Pancreatic neuroendocrine neoplasms originate from the neuroendocrine cell lineage. The WHO classification of pancreatic neuroendocrine neoplasms (NEN) was established in 2000 and was updated several times. As of 2019, pancreatic NEN “include malignant well-differentiated NENs, called neuroendocrine tumors (NETs), and poorly differentiated NENs, designated as neuroendocrine carcinomas (NECs)” . Among NETs, a distinction is made between functioning NETs, which manifest with symptoms of hormone excess, and non-functioning NETs that are hormonally inert and lack overt clinical symptoms . Many NETs, especially if they are small or localized in the pancreatic tail, are detected incidentally .
Analyses of US SEER data showed that the incidence of pancreatic NEN has increased, especially since the early 1990 s. The steady increase in the incidence of NEN has been attributed in particular to the result of advanced imaging . The prognosis of these tumors has also improved due to earlier diagnosis and new therapeutic approaches such as somatostatin analogues, molecular targeted therapy, and peptide receptor radionuclide therapies . In England, 2010–2013, NEN could be resected more frequently than adenocarcinomas (e.g. NENs in 35 %, adenocarcinomas in 9 %) .

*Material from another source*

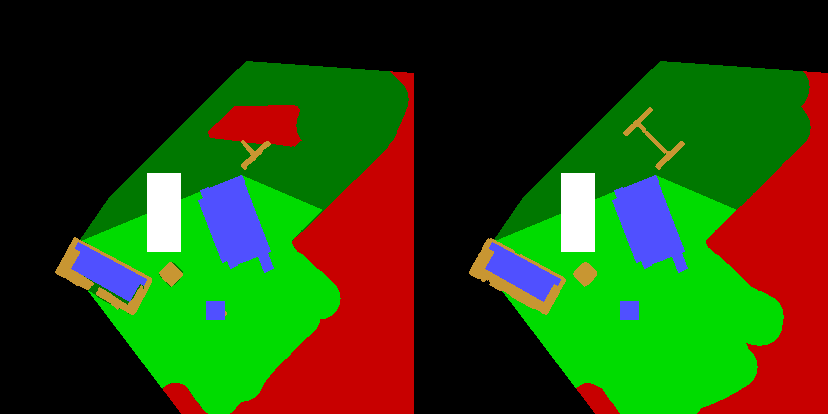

Because NEN is the second most common cancer of the pancreas and the subgroups of NEN (NET and NEC) may be prognostically distinct, survival analysis distinguishing these groups is important. The aim of this study is to provide population-based morphology and site-specific incidence and relative survival estimates of pancreatic cancer in North Rhine-Westphalia and Saarland, Germany, 2009–2018.